I. На вопрос, отчего происходят подергивания и конвульсии, ветеран раз рассказал: «Это, братец, последствия палочного угощения. Ты возьми начало моей службы: я был мальчишкой, сидельцем в кабаке, когда старшой брат уже был фельдфебелем; пришла моя очередь в солдатчину; попал я в роту к брату. Не давалась мне солдатская эта вся наука. Чтобы приохотить меня, брат сначала ставил меня в полной походной амуниции на часы; потом – под три ружья
на часы (два ружья в руках, третье надето на штыки); ставил еще ворон стрелять (стоять долго, держа ружье на прицеле вверх). При всем этом попадало мне без всякого счета многое множество колотушек. Но и это не помогло мне изучить военное искусство. Тогда начали меня нещадно бить палками. Словом сказать, брат отчески заботился обо мне, и уж затем, бывало: „Кого бьют палками?“ – „Ивана Скобелева“. – „Кого на гауптвахту на хлеб и воду посадили?“ – „Ивана Скобелева“. – „Кто лядящее всех в роте?“ – „Иван Скобелев“. – И решено было, вишь, Ивана Скобелева, как неспособного к фронту, – в барабанщики. Но и тут участь моя не полегчала. Невыносимо мне это было, и стал я проситься из желторукавников опять во фронт. Трудно было добиться этого, однако назначили, и назначили-то в другую роту, уж не к брату. Принял мать-амуницию, как дорогой подарок: решился во что бы то ни стало сделаться лучшим из сотоварищей-солдатиков. И скоро услышал православный народ иную песню: „Кого на ординарцы послать?“ – „Ивана Скобелева“. – „Кого сделать ефрейтором?“ – „Ивана Скобелева“. – „Кого в унтер-офицеры произвести?“ – „Ивана Скобелева“. – Пришло время, и Иван Скобелев с серебряным темляком на шпаге[773] и в эполетах, офицер сиречь[774]. Стал на свою, то есть на настоящую дорожку Скобелев, и теперь, как видишь, – генерал в лентах и в звездах, ваше высокопревосходительство и комендант с. – петербургской Петропавловской крепости. Да, брат, есть чем вспомнить заслугу и, главное, дисциплину и родную ее сестру, субординацию!»II. «Вот, брат, книжица, – для театра пишу. Эх! куда меня, солдафона, с легкой руки растреклятого этого проказника Греча, угораздило! – говорил однажды Скобелев, показывая переписанную каллиграфическим писарским почерком рукопись „Кремнев-солдат“. – Да знаешь ли, кто у меня цензором-то? Сам государь-батюшка!» – И Скобелев бережно перелистывал рукопись, переплетенную в зеленый сафьян, раскрывал ее в одном месте и говорил, указывая на некоторые строки: «Это все государевы пометки». В числе этих пометок была одна, заключавшаяся в жалобе крестьянина эскадронному командиру на молоденького юнкера, что «дочку его цалует все». – «Ну, хорошо!» – замечает командир. «Какое хорошо! – возражает мужичок. – Ведь он ее до крови расцеловал!»

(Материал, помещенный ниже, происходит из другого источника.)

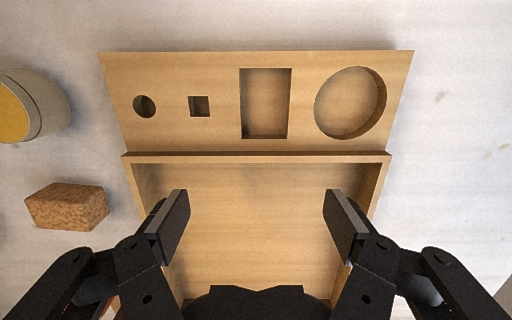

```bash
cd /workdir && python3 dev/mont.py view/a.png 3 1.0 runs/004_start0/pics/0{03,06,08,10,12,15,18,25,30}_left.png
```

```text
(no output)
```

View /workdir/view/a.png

Лица из публики, знавшие про эти «государевы пометки», а всего больше все знакомые Скобелева особенно дружно на александринской сцене аплодировали мужицкой жалобе на почти ежедневных представлениях страшно полюбившегося «Кремнева-солдата», на которых часто бывал покойный Николай I.
К истории нашей литературы недавнего прошлого
(Из «Воспоминаний петербургского старожила»)

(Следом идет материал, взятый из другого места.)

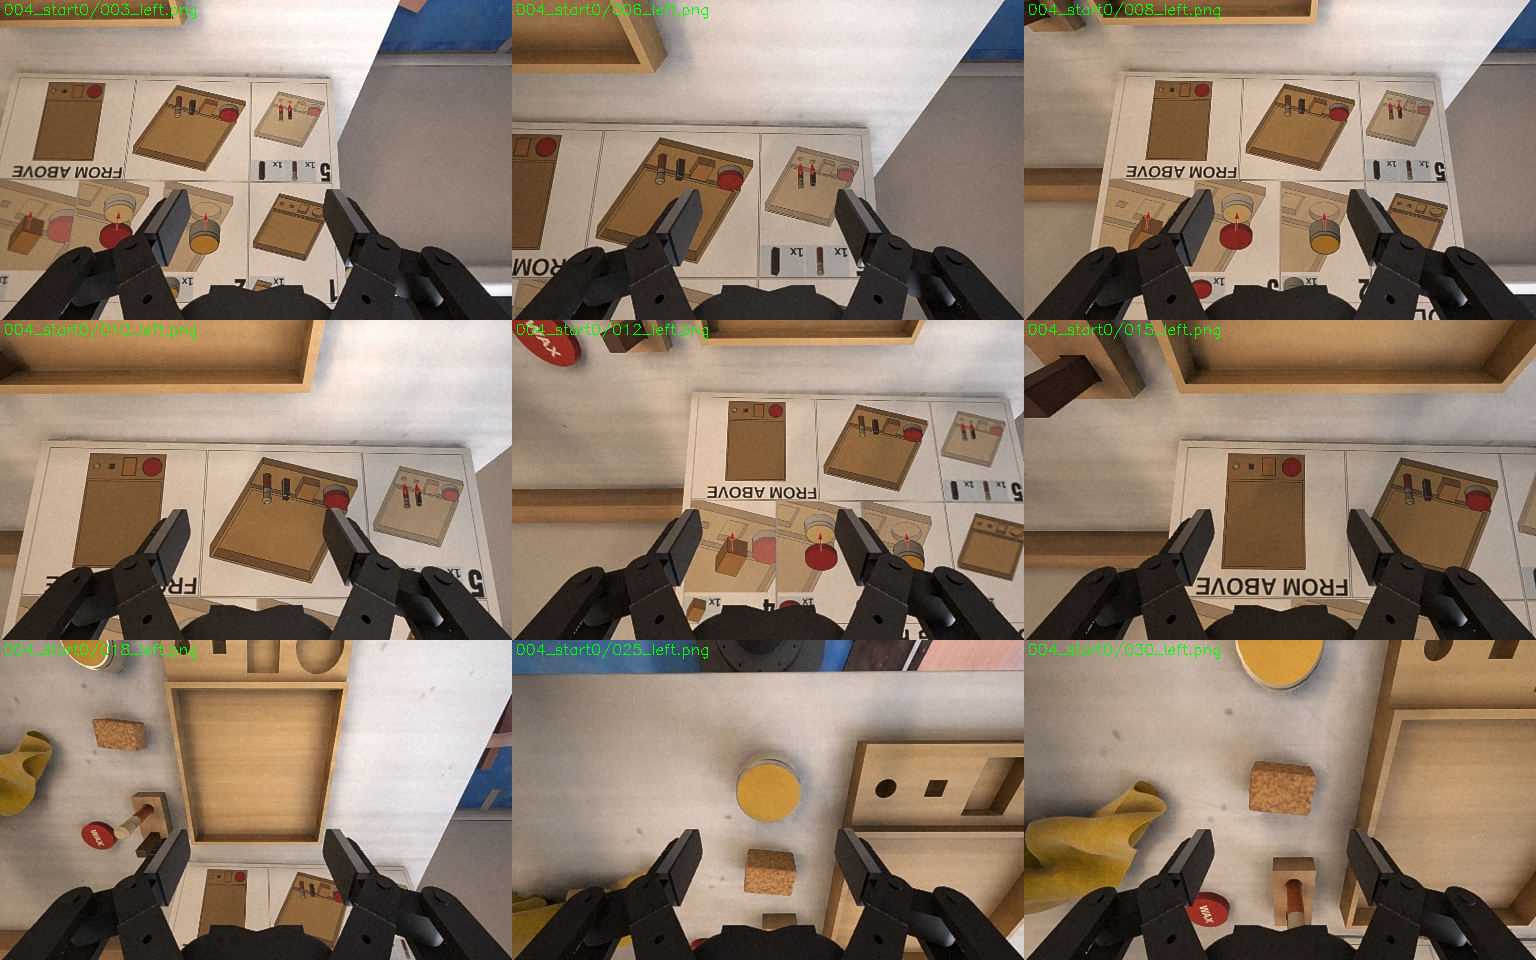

Известны цензурные строгости прежнего времени, доходившие, например, до того, что внизу линеек литографированного транспаранта, украшенного единственными словами: «Транспарант, № 5-й», красовалась строчка: «Печатать дозволяется, цензор такой-то
». Известно, что один из цензоров (Ахматов) изгонял выражение «вольный дух» из поваренных книжек К. А. Авдеевой, советовавшей ставить пирожную опару в вольный дух, т. е. в нежаркую печь[775]. Он же, г. Ахматов, цензируя записки археологического общества[776], состоявшего под президентством герцога Максимилиана Максимилиановича Лейхтенбергского, настаивал на том, чтобы в описанной какой-то старинной медали петровского времени слово «царь», значившееся на медали, было заменено словом «император», на том основании, что Петр I во время выбития этой медали уже был коронован императором. Упорство цензора дошло до того, что герцог нашелся вынужденным обратиться об этом обстоятельстве к тогдашнему министру народного просвещения, каким, кажется, был в ту пору князь П. А. Ширинский-Шихматов, приказавший чрез председателя цензурного комитета М. Н. Мусина-Пушкина цензору Ахматову «не умничать». Со времени февральской революции 1848 года[777] цензурные строгости сделались особенно тяжкими, и к этой-то эпохе относится большая часть анекдотов, которыми наполнились литературные летописи наши до конца пятидесятых годов. Впрочем, не могу не припомнить здесь, что цензура книг и журналов с 1835 по 1848 год, т. е. в тот 12-летний период, когда в числе цензоров были такие симпатичные и благонамеренные личности, как, например, А. И. Фрейганг, П. А. Корсаков, А. В. Никитенко и пр., отличалась весьма умеренною строгостью и полным благородством.